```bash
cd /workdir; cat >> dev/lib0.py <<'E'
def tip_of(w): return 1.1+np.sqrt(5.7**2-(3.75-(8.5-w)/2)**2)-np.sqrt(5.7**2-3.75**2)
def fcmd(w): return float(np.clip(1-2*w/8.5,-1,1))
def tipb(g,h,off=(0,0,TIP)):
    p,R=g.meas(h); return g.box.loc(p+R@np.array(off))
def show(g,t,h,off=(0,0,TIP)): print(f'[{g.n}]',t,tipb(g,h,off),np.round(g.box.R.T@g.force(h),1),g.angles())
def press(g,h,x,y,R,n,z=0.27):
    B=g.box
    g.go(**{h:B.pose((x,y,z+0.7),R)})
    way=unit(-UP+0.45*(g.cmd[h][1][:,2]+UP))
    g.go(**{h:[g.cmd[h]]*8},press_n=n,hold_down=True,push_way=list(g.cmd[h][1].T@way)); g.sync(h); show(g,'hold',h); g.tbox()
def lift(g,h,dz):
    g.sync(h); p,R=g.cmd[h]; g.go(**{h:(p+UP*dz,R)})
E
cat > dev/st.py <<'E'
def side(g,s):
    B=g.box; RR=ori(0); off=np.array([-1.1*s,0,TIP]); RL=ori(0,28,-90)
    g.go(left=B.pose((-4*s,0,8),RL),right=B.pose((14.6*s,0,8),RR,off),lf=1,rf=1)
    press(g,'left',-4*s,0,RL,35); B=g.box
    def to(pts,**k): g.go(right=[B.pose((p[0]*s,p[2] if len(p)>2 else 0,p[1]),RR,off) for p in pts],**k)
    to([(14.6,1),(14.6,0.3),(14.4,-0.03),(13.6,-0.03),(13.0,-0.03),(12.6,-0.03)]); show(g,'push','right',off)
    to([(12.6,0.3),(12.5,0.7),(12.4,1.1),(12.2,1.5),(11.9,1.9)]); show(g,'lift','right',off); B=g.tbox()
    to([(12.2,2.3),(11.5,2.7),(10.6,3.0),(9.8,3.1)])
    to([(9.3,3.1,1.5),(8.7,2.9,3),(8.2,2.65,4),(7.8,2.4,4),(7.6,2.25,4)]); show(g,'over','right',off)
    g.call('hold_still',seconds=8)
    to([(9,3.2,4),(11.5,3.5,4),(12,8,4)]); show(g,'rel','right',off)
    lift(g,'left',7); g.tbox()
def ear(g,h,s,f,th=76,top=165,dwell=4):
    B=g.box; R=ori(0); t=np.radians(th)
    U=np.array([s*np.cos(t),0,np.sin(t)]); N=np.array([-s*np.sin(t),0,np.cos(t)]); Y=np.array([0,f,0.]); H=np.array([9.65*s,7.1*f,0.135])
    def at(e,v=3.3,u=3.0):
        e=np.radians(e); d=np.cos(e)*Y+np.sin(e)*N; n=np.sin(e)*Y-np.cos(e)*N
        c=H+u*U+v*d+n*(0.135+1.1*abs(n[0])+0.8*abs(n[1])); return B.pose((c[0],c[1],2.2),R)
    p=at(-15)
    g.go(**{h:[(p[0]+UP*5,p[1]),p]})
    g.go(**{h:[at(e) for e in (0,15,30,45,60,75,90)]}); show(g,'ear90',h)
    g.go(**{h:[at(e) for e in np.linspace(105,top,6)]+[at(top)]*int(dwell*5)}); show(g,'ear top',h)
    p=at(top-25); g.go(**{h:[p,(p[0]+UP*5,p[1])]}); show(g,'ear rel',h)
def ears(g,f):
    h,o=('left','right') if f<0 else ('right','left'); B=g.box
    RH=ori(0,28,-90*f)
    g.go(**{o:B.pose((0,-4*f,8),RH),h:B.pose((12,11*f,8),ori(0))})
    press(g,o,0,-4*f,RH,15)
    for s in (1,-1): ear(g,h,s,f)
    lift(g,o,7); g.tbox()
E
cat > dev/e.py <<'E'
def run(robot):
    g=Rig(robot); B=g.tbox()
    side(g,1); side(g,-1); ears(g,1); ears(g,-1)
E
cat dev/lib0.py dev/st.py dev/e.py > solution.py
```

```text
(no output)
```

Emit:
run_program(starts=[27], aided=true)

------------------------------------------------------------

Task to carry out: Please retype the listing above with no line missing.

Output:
```bash
cd /workdir; cat >> dev/lib0.py <<'E'
def tip_of(w): return 1.1+np.sqrt(5.7**2-(3.75-(8.5-w)/2)**2)-np.sqrt(5.7**2-3.75**2)
def fcmd(w): return float(np.clip(1-2*w/8.5,-1,1))
def tipb(g,h,off=(0,0,TIP)):
    p,R=g.meas(h); return g.box.loc(p+R@np.array(off))
def show(g,t,h,off=(0,0,TIP)): print(f'[{g.n}]',t,tipb(g,h,off),np.round(g.box.R.T@g.force(h),1),g.angles())
def press(g,h,x,y,R,n,z=0.27):
    B=g.box
    g.go(**{h:B.pose((x,y,z+0.7),R)})
    way=unit(-UP+0.45*(g.cmd[h][1][:,2]+UP))
    g.go(**{h:[g.cmd[h]]*8},press_n=n,hold_down=True,push_way=list(g.cmd[h][1].T@way)); g.sync(h); show(g,'hold',h); g.tbox()
def lift(g,h,dz):
    g.sync(h); p,R=g.cmd[h]; g.go(**{h:(p+UP*dz,R)})
E
cat > dev/st.py <<'E'
def side(g,s):
    B=g.box; RR=ori(0); off=np.array([-1.1*s,0,TIP]); RL=ori(0,28,-90)
    g.go(left=B.pose((-4*s,0,8),RL),right=B.pose((14.6*s,0,8),RR,off),lf=1,rf=1)
    press(g,'left',-4*s,0,RL,35); B=g.box
    def to(pts,**k): g.go(right=[B.pose((p[0]*s,p[2] if len(p)>2 else 0,p[1]),RR,off) for p in pts],**k)
    to([(14.6,1),(14.6,0.3),(14.4,-0.03),(13.6,-0.03),(13.0,-0.03),(12.6,-0.03)]); show(g,'push','right',off)
    to([(12.6,0.3),(12.5,0.7),(12.4,1.1),(12.2,1.5),(11.9,1.9)]); show(g,'lift','right',off); B=g.tbox()
    to([(12.2,2.3),(11.5,2.7),(10.6,3.0),(9.8,3.1)])
    to([(9.3,3.1,1.5),(8.7,2.9,3),(8.2,2.65,4),(7.8,2.4,4),(7.6,2.25,4)]); show(g,'over','right',off)
    g.call('hold_still',seconds=8)
    to([(9,3.2,4),(11.5,3.5,4),(12,8,4)]); show(g,'rel','right',off)
    lift(g,'left',7); g.tbox()
def ear(g,h,s,f,th=76,top=165,dwell=4):
    B=g.box; R=ori(0); t=np.radians(th)
    U=np.array([s*np.cos(t),0,np.sin(t)]); N=np.array([-s*np.sin(t),0,np.cos(t)]); Y=np.array([0,f,0.]); H=np.array([9.65*s,7.1*f,0.135])
    def at(e,v=3.3,u=3.0):
        e=np.radians(e); d=np.cos(e)*Y+np.sin(e)*N; n=np.sin(e)*Y-np.cos(e)*N
        c=H+u*U+v*d+n*(0.135+1.1*abs(n[0])+0.8*abs(n[1])); return B.pose((c[0],c[1],2.2),R)
    p=at(-15)
    g.go(**{h:[(p[0]+UP*5,p[1]),p]})
    g.go(**{h:[at(e) for e in (0,15,30,45,60,75,90)]}); show(g,'ear90',h)
    g.go(**{h:[at(e) for e in np.linspace(105,top,6)]+[at(top)]*int(dwell*5)}); show(g,'ear top',h)
    p=at(top-25); g.go(**{h:[p,(p[0]+UP*5,p[1])]}); show(g,'ear rel',h)
def ears(g,f):
    h,o=('left','right') if f<0 else ('right','left'); B=g.box
    RH=ori(0,28,-90*f)
    g.go(**{o:B.pose((0,-4*f,8),RH),h:B.pose((12,11*f,8),ori(0))})
    press(g,o,0,-4*f,RH,15)
    for s in (1,-1): ear(g,h,s,f)
    lift(g,o,7); g.tbox()
E
cat > dev/e.py <<'E'
def run(robot):
    g=Rig(robot); B=g.tbox()
    side(g,1); side(g,-1); ears(g,1); ears(g,-1)
E
cat dev/lib0.py dev/st.py dev/e.py > solution.py
```

```text
(no output)
```

Emit:
run_program(starts=[27], aided=true)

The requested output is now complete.